Littlefoot waved at me, giggled at Daniel, then waved at the others.
She was gone, and with her, my joy.
Uncle Bart took me to his home the next day. He was holding a January barbecue for the others who were leaving later that evening. The snow around Uncle Bart’s house was all but gone, but the air was still cold, so most of us stayed in the house. Mr. Weldon, the diabetic rancher, had been invited. He stood outside by the barbecue while Uncle Bart kept a practiced eye on the grill. I watched through a window. I was a little too sore to be outside shivering. Weldon looked strong, spry, and healthy. He looked at me and raised a cup of whatever he was drinking in an unspoken toast.
I guess sometimes I do some good.
What’re you sketchin’ now?” Cowboy asked.
I flipped my notebook shut like a kid caught with porn.
The big guy smirked. “You know, Miss Brenda, you don’t have to keep hidin’ your gift under a bushel.”
I gave him a look. He gave me one of his good-ol’-boy shrugs. Daniel’s sittin’ on my other side and stifles a giggle.
I shoot him a look. “You think that’s funny?”
He grins and imitates Cowboy’s shrug.
I scowl. But the truth is I like that grin. It don’t happen much, but whenever it does, it warms somethin’ up inside me.

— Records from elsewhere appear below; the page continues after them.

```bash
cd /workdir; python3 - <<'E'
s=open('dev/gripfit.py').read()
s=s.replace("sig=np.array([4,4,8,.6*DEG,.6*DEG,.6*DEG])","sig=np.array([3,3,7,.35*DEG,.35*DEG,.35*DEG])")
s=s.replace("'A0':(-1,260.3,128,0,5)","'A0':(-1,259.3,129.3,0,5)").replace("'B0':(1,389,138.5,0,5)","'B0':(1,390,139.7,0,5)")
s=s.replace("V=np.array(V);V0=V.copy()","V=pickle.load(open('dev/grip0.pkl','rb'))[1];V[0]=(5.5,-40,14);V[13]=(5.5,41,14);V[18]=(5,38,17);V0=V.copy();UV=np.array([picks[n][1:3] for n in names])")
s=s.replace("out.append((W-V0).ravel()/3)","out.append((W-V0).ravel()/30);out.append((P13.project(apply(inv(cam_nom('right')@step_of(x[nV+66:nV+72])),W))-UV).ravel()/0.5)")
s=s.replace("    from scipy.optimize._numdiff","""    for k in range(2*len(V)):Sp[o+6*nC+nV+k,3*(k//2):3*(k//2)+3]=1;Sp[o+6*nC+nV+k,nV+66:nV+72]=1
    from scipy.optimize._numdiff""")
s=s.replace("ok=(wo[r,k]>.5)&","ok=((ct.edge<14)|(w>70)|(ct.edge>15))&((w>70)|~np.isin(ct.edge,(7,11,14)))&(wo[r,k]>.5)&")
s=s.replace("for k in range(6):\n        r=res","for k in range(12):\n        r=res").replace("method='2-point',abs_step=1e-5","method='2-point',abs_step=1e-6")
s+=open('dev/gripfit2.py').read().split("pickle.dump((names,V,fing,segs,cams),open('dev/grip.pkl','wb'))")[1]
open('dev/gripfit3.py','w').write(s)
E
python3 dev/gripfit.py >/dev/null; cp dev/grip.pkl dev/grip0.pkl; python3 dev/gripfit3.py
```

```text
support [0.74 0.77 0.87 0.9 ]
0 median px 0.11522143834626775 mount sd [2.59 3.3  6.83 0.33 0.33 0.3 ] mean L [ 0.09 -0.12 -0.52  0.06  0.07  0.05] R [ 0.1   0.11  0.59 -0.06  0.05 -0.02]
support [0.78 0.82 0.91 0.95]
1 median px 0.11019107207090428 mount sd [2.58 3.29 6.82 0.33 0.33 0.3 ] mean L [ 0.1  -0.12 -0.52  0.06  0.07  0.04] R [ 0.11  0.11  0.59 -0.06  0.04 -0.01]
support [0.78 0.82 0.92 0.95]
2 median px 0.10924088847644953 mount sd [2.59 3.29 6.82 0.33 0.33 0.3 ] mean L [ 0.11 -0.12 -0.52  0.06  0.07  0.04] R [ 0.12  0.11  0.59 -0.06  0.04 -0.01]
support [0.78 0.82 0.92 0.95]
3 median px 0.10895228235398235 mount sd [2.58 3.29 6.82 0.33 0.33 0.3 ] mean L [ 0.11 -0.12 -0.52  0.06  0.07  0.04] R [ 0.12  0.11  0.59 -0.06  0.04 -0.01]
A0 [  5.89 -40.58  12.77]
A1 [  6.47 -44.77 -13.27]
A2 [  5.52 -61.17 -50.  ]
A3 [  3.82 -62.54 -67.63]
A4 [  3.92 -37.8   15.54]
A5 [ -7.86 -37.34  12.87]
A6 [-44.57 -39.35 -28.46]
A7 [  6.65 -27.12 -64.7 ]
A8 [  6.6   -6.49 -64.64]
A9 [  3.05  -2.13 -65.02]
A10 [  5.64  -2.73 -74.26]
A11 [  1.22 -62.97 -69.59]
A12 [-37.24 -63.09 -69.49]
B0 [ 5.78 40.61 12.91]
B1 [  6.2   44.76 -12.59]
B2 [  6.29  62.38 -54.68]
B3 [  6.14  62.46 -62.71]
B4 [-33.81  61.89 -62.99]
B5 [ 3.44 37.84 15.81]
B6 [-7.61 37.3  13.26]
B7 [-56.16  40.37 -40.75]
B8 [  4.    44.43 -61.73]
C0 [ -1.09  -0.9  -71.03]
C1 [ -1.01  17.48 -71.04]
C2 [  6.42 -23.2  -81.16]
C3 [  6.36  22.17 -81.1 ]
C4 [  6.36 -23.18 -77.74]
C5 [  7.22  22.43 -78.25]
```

The sketch is a blue velvet armchair. It’s got peeling gold paint on its arms. I’ve been seeing it ever since we got on the plane to Rome. Never left my head. Not during the eight-hour flight with its crap food and rerun movies, not during Mr. Toad’s wild taxi ride from Da Vinci airport to the Vatican, and not as we sat on this butt-numbing wood bench listening to the professor lay into some pimply-faced, man-boy receptionist.
“Well, look again.” The old man waved at the computer screen. “Cardinal Hartmann. You do know what a Cardinal is, do you not? Cardinal Hartmann invited us to this location at this this particular date and this particular time to—”
“Mi scusi, Signor, but you cannot have an appointment with—”
“Blast it all, don’t tell me what I can and cannot have.”
“But, such a thing, it is not—”
“I’m sorry, are you part of some special-needs program?”
“Professor . . .” As usual, Andi, his ever-cheerful assistant, stepped in to try and prove her boss was a human being. As usual, the odds were not in her favor.
Meanwhile, Daniel scooted off the bench to get another drink of water. At least that’s what I figured. But the way he cocked his head upward like he was listening, told me one of his “friends” was around.
Miss Congeniality continued smoothing things over. “What the professor means is, we’ve just come from the airport. In fact, we haven’t even gone to our hotel because Cardinal Hartmann sent a very urgent and very personal request for us to visit him today.”
Cowboy and I traded looks. It was true. It hadn’t even been a month since the professor sent the Cardinal that scroll with the fancy writing on it. The one that some kid, supposedly from another universe, gave us. I know, I know, long story and I’m not in the mood. The point is, this Cardinal guy, who used to be the professor’s mentor back when the professor believed in God, begged us to come. He sweetened the deal by springing for our plane tickets. And since I couldn’t cash them in, and the professor had pulled some strings to get us some quick passports . . . well, here we were with our ol’ pals—stuck in some back-room reception area that smelled like old floor wax and old men.
I glanced over at Daniel. He’d passed the water fountain and stood at a wooden door built into the wall. Hardly visible. He looked back at me like he wanted something.
What? I mouthed.
He just stood there.
What?
Meanwhile, the professor cranked up his personality to super-jerk. “Okay, you do that.”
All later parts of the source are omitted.